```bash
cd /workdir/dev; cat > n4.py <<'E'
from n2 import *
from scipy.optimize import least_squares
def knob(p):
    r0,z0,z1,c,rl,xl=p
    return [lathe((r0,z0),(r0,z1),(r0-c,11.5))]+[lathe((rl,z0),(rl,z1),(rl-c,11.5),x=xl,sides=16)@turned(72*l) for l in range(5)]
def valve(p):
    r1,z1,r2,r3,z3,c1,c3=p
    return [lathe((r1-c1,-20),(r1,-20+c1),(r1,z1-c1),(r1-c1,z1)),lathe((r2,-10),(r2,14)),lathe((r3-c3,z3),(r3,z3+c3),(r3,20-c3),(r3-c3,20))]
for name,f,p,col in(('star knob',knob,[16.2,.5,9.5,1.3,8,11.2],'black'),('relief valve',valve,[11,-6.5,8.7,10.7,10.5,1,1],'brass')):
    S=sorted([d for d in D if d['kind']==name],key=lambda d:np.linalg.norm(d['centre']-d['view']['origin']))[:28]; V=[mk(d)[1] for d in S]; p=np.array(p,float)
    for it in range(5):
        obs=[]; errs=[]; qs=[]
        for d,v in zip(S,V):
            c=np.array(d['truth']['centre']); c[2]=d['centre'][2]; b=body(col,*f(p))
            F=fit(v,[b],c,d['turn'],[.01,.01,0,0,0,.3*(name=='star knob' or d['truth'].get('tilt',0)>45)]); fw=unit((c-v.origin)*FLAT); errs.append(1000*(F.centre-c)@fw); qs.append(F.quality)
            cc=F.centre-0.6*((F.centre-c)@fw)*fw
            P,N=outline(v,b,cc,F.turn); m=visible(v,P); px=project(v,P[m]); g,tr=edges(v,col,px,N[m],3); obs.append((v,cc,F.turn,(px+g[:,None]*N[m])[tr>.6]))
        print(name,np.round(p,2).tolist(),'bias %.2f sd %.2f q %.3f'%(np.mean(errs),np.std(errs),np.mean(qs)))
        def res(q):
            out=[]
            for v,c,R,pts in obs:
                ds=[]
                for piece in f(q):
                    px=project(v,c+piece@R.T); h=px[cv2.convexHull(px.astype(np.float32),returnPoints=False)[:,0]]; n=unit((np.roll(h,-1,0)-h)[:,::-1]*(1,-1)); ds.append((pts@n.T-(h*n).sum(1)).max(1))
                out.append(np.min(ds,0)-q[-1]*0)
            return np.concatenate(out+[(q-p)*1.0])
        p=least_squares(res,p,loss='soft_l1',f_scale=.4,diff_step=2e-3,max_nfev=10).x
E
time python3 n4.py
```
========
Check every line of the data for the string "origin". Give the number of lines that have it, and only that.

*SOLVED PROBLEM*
2